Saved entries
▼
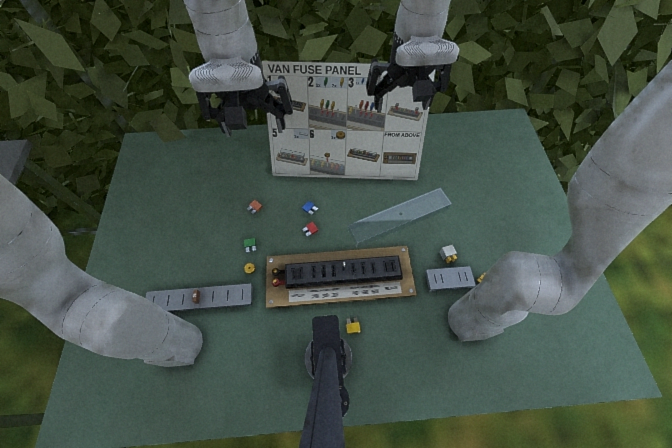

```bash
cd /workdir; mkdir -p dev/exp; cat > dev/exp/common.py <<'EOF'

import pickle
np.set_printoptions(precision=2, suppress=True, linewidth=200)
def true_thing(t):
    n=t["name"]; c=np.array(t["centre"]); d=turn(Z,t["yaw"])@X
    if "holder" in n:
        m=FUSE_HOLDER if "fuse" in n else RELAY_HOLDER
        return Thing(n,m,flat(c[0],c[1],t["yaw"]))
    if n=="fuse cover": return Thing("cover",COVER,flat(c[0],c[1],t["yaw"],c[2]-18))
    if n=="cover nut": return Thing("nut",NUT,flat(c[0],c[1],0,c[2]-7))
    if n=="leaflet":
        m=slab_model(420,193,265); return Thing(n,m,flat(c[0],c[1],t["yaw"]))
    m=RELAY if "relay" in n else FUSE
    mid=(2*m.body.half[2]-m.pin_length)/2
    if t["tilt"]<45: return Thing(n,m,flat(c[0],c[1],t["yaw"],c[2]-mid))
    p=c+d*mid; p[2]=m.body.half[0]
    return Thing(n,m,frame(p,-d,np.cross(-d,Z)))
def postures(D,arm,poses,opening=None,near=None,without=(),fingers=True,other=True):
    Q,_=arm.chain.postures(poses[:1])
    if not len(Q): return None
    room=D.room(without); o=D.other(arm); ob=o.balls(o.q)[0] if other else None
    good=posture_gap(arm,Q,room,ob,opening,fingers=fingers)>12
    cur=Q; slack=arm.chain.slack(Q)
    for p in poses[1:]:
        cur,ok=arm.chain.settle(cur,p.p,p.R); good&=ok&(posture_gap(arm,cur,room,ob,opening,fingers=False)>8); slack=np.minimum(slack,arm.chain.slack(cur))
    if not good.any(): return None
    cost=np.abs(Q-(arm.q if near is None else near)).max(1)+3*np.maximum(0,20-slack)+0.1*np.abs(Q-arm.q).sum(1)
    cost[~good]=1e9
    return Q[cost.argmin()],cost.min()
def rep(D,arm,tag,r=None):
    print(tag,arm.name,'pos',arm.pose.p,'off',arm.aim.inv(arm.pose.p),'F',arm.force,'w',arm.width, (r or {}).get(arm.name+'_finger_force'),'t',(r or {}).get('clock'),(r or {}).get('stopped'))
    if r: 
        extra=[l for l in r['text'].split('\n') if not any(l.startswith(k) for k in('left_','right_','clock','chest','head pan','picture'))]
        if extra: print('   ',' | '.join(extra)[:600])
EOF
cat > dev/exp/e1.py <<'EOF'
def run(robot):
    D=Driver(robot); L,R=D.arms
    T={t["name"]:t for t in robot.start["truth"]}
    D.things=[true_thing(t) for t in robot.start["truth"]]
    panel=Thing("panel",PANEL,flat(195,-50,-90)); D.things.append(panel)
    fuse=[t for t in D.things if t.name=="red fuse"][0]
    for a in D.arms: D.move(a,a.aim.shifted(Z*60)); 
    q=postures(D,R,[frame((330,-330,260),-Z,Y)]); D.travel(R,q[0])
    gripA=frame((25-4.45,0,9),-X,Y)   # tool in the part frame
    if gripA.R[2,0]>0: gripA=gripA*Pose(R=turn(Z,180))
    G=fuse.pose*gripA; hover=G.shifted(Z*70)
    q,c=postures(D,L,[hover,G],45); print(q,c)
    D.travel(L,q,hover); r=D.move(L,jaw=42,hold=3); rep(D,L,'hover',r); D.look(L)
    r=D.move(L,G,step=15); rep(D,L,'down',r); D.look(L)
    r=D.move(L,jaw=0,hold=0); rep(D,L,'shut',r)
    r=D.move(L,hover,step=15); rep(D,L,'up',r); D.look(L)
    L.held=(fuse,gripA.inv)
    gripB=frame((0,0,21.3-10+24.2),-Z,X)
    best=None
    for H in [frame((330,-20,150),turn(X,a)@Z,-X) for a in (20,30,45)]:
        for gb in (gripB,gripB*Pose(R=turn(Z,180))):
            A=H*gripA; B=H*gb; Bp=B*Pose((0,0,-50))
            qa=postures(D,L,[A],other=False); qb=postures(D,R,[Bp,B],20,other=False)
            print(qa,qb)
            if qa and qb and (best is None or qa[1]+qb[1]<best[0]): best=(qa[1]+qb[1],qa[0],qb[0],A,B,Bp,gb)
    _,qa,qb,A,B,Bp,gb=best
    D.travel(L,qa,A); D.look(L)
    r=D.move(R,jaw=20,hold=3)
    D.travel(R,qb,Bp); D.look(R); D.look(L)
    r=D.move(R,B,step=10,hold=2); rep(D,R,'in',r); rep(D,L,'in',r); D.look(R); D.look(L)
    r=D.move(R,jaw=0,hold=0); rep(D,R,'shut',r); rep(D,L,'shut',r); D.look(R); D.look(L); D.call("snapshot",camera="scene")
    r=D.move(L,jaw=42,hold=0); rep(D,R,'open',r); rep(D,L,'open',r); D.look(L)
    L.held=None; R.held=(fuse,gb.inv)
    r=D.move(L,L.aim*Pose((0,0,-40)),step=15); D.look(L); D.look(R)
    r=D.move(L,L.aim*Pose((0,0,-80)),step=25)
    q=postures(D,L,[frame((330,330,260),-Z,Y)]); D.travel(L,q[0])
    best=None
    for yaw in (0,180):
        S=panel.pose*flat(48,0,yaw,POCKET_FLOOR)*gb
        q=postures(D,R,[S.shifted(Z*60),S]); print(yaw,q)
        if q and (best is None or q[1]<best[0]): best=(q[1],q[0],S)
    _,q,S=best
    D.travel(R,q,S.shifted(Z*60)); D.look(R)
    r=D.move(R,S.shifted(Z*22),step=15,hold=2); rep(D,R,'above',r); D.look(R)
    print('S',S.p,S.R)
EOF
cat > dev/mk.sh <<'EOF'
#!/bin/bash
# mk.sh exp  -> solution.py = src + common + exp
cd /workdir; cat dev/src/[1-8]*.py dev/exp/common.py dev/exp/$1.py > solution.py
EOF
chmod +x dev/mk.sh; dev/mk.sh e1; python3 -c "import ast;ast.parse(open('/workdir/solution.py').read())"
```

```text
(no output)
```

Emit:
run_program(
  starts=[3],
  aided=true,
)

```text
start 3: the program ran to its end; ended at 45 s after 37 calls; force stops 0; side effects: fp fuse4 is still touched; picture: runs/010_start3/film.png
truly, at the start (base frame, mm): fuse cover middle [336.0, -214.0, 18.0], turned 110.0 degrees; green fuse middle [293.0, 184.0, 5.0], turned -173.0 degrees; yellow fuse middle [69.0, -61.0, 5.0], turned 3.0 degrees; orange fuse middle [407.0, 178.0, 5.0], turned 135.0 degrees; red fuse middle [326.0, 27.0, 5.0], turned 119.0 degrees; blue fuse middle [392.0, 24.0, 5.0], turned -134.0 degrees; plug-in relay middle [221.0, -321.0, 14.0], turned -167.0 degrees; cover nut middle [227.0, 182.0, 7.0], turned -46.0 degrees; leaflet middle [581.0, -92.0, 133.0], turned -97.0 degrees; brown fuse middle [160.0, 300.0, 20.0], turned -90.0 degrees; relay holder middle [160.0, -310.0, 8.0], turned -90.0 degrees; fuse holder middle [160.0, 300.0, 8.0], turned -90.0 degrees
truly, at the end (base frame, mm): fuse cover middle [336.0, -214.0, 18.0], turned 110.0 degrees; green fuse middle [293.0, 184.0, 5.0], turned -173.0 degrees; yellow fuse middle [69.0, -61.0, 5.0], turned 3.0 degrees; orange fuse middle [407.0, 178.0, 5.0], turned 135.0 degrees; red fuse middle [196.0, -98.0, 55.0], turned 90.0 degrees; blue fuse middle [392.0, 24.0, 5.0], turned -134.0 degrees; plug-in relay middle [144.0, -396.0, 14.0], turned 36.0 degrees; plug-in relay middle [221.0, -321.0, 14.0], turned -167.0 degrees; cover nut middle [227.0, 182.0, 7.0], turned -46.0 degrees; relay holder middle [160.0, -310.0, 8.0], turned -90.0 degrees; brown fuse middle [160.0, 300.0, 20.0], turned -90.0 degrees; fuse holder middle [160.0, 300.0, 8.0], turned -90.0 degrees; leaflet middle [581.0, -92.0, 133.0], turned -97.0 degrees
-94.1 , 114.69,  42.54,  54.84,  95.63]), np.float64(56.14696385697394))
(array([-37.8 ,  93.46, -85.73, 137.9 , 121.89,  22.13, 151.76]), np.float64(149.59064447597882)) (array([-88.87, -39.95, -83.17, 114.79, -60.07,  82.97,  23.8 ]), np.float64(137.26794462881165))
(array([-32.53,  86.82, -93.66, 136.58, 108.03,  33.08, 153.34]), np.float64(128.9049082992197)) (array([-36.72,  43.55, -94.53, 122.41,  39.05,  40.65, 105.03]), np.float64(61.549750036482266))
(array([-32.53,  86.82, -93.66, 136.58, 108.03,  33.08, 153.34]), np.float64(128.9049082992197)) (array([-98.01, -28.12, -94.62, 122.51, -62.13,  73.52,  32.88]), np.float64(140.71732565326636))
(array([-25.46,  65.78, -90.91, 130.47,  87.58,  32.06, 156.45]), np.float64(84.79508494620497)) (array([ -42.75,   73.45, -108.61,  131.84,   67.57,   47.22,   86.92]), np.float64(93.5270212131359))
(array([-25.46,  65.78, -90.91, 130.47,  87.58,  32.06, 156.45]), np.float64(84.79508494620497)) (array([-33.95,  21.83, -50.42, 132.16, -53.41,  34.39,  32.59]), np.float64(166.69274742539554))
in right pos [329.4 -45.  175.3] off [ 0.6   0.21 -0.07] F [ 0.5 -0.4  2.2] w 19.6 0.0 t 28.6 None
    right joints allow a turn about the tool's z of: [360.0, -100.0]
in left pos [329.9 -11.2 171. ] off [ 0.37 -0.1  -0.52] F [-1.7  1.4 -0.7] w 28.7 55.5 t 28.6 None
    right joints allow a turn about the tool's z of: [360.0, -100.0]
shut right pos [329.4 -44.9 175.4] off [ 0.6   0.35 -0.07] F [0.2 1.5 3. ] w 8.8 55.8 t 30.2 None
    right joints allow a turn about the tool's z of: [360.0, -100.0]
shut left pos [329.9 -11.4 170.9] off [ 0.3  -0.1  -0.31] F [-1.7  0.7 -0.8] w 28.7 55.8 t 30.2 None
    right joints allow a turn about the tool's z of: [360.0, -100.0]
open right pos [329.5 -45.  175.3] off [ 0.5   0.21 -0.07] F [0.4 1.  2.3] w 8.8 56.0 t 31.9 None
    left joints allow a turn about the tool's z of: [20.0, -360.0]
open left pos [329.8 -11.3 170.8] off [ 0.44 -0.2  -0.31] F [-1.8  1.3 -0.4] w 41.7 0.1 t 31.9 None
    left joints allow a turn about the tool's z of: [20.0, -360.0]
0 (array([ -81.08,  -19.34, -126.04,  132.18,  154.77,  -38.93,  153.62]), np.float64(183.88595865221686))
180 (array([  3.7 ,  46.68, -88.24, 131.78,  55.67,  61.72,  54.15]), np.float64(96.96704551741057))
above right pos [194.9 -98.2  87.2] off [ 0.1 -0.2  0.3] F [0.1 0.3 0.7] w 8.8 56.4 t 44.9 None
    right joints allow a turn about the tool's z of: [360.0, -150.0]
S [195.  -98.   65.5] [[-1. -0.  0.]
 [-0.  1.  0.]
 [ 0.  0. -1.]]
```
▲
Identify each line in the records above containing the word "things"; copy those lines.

    D.things=[true_thing(t) for t in robot.start["truth"]]
    panel=Thing("panel",PANEL,flat(195,-50,-90)); D.things.append(panel)
    fuse=[t for t in D.things if t.name=="red fuse"][0]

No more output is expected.